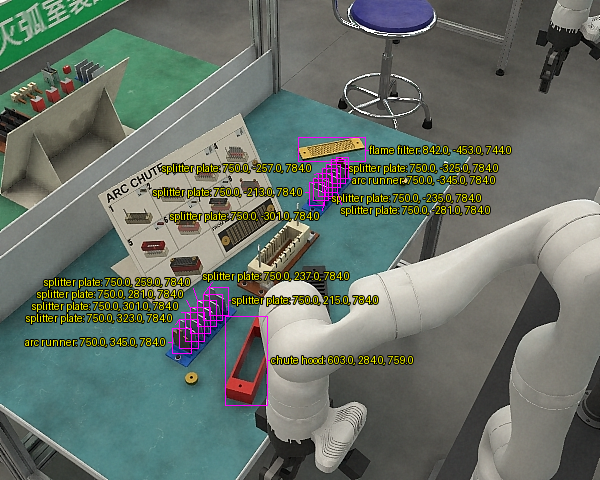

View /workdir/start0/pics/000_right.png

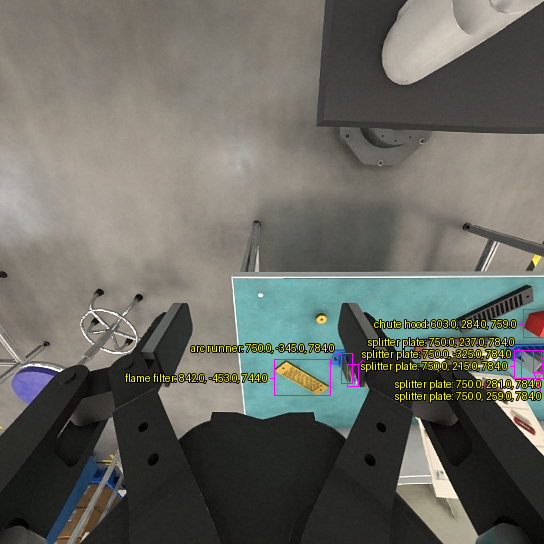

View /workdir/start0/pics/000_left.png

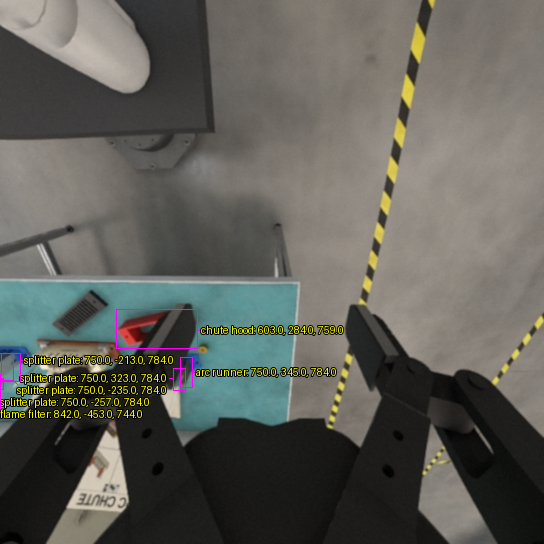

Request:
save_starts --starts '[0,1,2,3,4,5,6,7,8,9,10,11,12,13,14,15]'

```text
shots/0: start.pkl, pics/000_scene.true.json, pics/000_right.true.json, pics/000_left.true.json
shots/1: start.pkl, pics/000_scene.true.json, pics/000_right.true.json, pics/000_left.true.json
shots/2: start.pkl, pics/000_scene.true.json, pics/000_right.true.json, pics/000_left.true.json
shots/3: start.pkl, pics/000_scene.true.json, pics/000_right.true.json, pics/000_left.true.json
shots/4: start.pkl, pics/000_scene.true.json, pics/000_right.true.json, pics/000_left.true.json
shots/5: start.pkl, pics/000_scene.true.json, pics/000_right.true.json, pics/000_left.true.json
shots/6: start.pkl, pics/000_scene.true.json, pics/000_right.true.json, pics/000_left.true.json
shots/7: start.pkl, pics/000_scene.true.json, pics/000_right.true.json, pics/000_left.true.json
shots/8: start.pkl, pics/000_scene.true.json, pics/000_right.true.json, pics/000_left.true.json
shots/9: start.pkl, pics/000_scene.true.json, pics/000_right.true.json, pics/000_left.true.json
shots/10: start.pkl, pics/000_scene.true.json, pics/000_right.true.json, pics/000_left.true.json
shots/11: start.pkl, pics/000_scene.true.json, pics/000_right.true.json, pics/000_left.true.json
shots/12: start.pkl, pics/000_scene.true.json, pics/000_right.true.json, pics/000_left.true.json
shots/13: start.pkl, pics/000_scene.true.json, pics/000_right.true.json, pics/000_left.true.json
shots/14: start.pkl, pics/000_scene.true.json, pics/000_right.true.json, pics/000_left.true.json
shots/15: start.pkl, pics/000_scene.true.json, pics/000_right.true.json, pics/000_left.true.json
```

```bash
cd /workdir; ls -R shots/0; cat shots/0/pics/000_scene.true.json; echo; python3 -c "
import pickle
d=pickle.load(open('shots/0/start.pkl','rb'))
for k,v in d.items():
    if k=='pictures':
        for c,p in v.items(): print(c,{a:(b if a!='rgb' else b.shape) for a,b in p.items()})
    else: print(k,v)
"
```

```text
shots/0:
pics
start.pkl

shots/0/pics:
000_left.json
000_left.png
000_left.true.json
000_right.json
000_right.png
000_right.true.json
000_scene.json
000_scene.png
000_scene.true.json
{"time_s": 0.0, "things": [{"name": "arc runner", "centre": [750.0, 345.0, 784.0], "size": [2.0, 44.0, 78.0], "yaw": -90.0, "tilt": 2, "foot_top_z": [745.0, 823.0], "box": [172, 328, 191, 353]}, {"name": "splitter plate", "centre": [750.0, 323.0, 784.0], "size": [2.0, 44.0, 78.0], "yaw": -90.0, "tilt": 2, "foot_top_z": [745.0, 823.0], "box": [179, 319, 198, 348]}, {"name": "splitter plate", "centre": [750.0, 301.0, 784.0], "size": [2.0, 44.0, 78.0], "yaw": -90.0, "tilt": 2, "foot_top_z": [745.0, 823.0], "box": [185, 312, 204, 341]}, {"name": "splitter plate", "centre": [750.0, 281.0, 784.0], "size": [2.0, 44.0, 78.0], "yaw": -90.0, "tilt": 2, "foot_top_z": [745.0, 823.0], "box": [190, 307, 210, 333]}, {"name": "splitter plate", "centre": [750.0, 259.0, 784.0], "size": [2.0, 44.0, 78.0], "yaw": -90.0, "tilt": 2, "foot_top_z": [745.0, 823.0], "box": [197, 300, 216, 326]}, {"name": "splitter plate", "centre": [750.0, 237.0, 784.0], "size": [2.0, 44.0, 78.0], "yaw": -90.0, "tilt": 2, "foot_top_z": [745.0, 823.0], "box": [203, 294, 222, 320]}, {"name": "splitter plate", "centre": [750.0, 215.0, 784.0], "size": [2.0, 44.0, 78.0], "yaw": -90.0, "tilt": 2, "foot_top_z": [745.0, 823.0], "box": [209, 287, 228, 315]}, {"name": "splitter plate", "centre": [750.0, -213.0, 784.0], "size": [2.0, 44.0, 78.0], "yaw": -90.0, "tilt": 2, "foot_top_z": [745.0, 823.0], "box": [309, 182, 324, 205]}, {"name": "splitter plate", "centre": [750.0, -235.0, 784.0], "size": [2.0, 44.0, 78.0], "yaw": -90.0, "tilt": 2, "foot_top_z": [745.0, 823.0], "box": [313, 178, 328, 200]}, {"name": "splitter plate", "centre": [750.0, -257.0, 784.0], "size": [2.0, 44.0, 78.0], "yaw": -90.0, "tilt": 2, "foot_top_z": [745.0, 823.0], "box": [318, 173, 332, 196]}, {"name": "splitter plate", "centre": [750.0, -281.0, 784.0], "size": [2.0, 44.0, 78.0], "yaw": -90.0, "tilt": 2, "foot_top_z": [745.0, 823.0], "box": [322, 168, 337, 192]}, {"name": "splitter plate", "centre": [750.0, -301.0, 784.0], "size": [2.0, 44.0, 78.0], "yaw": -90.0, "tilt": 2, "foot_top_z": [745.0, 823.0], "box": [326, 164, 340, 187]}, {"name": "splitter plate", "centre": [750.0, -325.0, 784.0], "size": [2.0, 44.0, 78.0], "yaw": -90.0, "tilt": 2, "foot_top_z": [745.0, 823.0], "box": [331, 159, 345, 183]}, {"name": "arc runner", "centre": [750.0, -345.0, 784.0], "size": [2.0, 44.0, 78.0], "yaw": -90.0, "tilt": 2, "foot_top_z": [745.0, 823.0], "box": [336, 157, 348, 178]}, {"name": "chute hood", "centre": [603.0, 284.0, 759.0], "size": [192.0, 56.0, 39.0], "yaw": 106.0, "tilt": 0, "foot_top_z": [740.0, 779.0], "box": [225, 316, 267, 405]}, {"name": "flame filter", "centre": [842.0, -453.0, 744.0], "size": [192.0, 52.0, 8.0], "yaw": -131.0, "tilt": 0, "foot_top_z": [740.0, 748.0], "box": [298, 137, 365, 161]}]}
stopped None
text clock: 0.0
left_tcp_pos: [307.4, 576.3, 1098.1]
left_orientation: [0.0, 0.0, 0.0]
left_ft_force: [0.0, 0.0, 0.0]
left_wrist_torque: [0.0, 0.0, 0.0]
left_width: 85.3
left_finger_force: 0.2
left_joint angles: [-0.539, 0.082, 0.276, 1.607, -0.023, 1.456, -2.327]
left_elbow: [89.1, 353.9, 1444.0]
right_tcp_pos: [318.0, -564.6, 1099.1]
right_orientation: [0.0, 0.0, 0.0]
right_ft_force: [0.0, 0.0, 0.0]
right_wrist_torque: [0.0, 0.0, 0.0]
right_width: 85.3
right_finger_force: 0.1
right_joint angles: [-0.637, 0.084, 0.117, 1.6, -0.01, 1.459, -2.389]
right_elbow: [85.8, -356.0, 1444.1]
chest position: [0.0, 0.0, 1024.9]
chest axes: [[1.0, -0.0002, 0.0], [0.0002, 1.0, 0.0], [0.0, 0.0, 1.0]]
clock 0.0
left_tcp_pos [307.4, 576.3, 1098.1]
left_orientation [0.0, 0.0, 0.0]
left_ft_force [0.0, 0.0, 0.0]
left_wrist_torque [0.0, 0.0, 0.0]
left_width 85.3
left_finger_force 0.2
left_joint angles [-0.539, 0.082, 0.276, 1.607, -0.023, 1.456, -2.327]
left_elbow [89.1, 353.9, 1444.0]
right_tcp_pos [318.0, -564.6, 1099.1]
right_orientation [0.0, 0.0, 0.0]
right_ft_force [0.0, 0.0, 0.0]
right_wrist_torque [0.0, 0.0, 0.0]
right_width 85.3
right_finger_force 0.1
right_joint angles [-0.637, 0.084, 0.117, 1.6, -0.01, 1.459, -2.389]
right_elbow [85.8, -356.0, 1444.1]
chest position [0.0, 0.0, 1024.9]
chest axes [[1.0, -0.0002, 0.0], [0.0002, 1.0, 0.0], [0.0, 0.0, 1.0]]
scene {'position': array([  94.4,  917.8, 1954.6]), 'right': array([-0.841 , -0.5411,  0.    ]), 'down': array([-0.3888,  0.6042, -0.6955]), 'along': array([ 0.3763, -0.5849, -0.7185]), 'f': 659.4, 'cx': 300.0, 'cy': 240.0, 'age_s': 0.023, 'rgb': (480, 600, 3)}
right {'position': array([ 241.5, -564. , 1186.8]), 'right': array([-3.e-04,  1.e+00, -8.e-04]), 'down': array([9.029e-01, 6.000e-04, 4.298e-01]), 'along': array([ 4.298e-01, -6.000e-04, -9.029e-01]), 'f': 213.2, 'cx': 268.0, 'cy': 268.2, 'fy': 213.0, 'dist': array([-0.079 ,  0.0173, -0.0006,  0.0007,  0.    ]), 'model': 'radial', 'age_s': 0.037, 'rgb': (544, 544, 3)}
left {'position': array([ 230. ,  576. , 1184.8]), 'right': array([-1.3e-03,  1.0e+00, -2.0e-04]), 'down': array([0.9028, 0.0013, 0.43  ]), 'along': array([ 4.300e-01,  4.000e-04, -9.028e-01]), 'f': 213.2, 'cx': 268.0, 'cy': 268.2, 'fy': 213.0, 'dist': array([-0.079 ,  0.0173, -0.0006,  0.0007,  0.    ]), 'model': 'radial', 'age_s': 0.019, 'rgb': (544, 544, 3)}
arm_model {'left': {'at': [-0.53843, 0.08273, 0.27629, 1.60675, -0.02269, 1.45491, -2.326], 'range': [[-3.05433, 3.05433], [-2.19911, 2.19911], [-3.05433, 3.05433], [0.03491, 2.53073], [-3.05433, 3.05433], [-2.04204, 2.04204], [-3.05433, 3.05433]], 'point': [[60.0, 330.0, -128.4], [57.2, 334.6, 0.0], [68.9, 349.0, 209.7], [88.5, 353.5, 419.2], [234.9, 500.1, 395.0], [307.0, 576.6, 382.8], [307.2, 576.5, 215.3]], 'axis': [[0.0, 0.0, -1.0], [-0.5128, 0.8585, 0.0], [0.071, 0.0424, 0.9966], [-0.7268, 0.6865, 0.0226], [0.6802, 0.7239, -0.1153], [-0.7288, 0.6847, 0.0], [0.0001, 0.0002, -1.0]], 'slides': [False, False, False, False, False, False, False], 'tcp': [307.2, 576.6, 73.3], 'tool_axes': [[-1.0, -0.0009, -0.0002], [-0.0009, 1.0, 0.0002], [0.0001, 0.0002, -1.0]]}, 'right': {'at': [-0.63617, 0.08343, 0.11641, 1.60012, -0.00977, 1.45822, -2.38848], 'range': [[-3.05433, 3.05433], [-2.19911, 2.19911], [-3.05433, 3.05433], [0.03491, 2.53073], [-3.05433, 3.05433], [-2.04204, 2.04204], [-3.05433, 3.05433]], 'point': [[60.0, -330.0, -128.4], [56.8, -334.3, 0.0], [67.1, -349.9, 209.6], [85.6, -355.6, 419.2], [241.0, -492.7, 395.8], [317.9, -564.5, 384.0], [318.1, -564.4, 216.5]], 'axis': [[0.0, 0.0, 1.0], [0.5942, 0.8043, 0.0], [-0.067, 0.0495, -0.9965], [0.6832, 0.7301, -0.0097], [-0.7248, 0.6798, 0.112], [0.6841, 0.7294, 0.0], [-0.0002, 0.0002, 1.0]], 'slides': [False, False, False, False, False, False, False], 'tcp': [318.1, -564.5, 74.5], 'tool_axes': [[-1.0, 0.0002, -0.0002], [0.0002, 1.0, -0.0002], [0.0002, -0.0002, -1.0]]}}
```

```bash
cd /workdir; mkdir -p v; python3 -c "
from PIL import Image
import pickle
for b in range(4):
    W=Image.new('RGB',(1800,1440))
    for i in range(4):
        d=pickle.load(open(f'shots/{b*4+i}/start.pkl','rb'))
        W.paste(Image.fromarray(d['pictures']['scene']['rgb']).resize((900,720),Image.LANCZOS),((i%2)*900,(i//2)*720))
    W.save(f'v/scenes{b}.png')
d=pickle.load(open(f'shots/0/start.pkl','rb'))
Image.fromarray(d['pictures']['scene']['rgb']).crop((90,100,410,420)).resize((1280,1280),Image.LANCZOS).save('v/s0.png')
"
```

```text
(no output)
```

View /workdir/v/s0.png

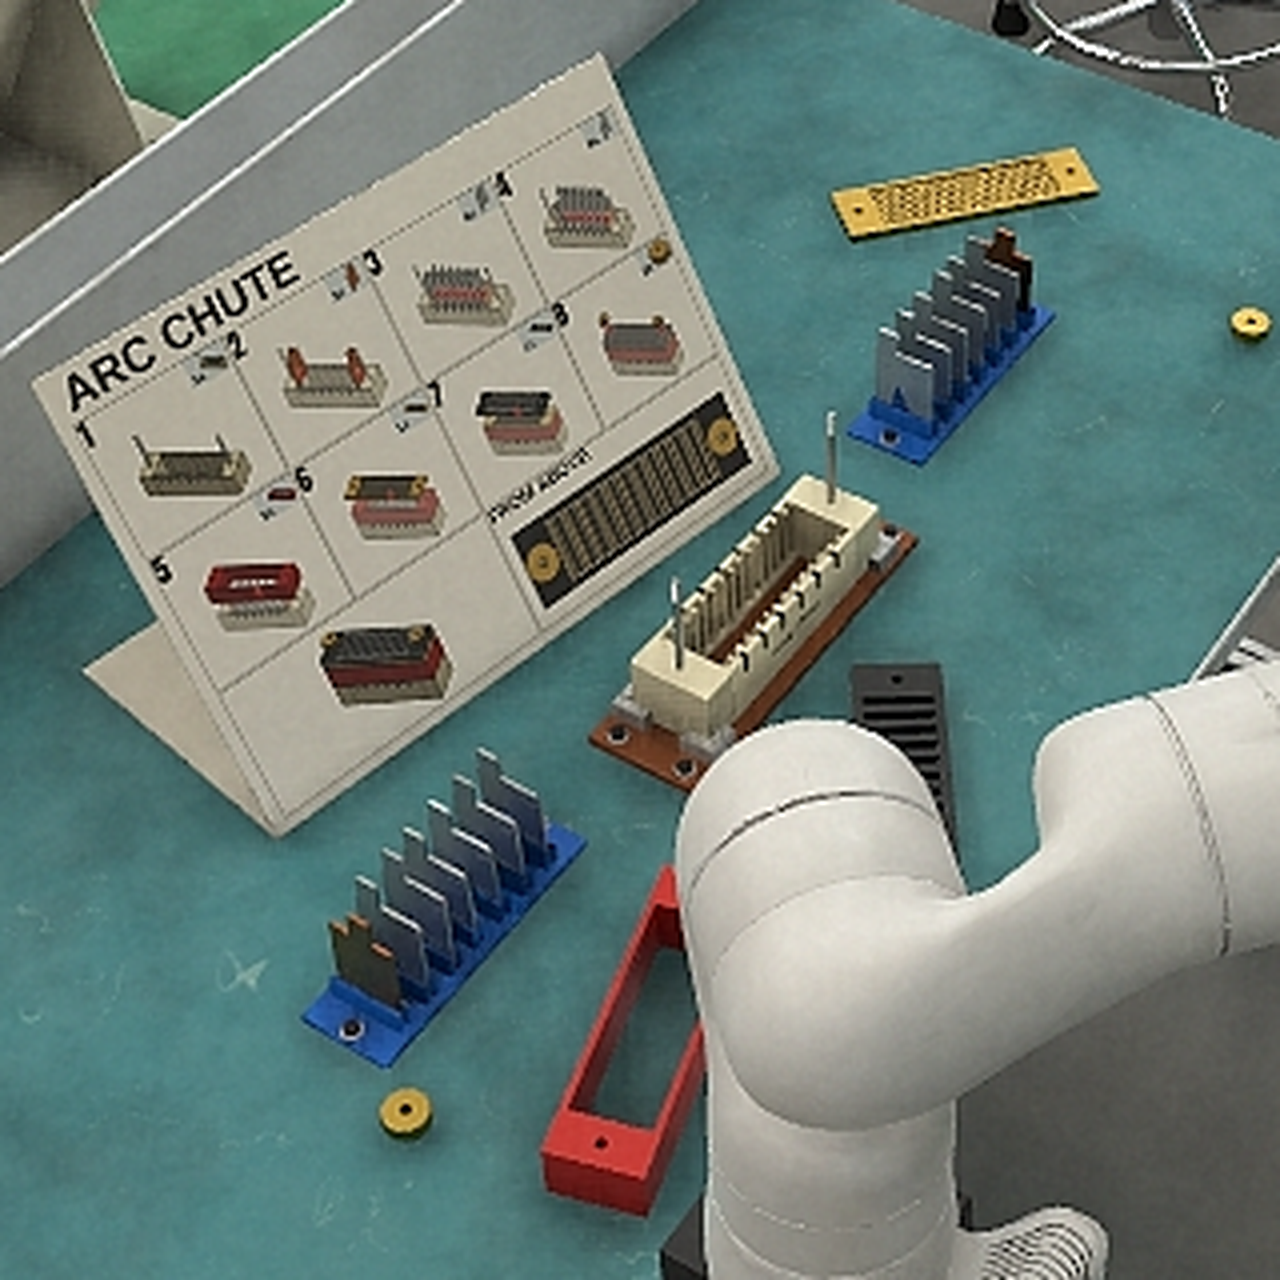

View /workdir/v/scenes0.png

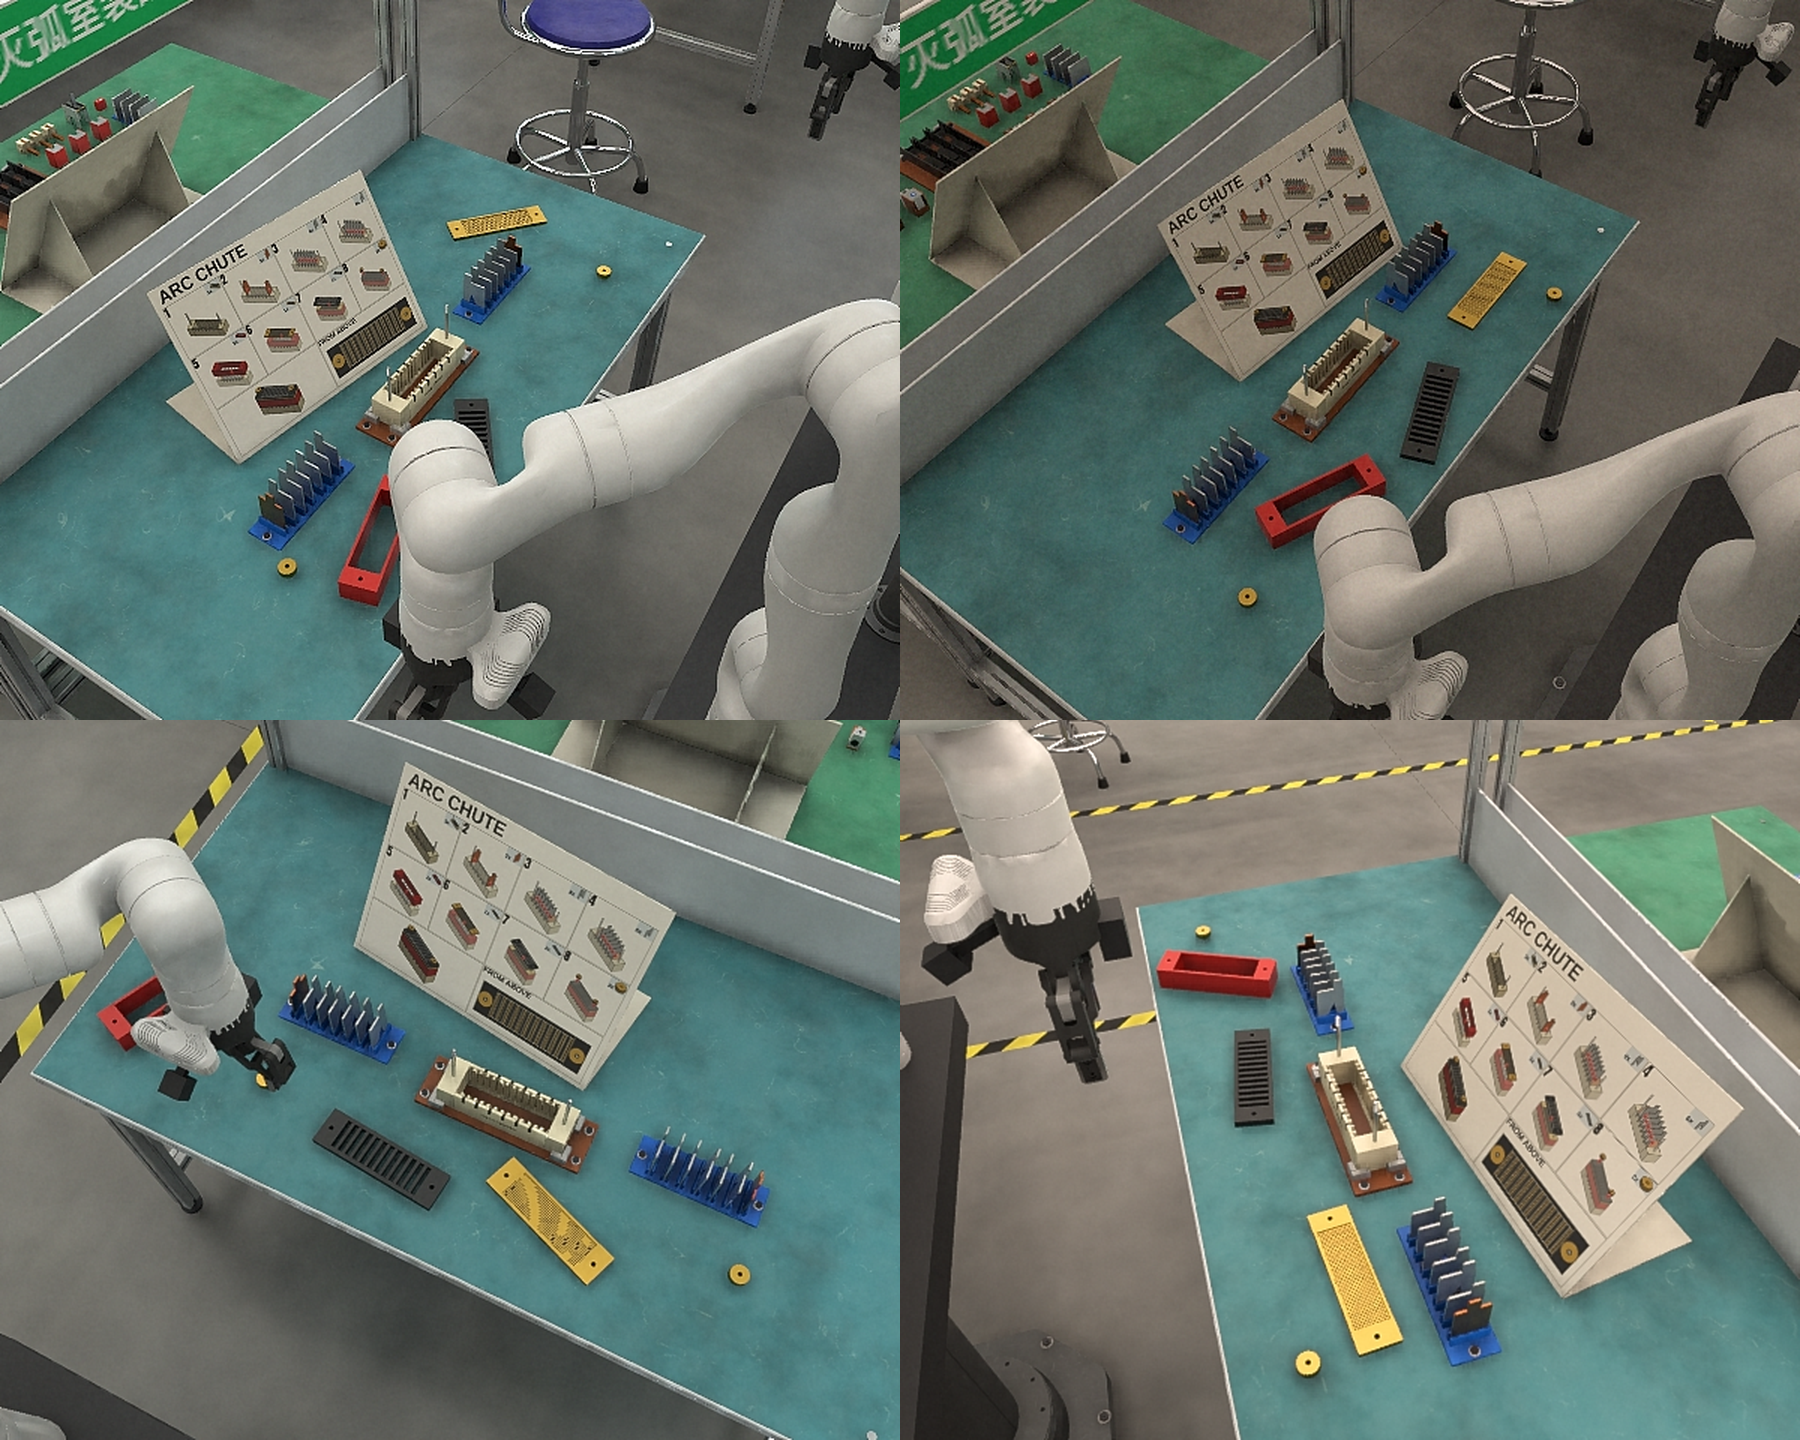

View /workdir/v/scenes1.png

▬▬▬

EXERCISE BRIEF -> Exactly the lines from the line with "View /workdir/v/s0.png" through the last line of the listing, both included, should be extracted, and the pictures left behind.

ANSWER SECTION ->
View /workdir/v/s0.png


View /workdir/v/scenes0.png


View /workdir/v/scenes1.png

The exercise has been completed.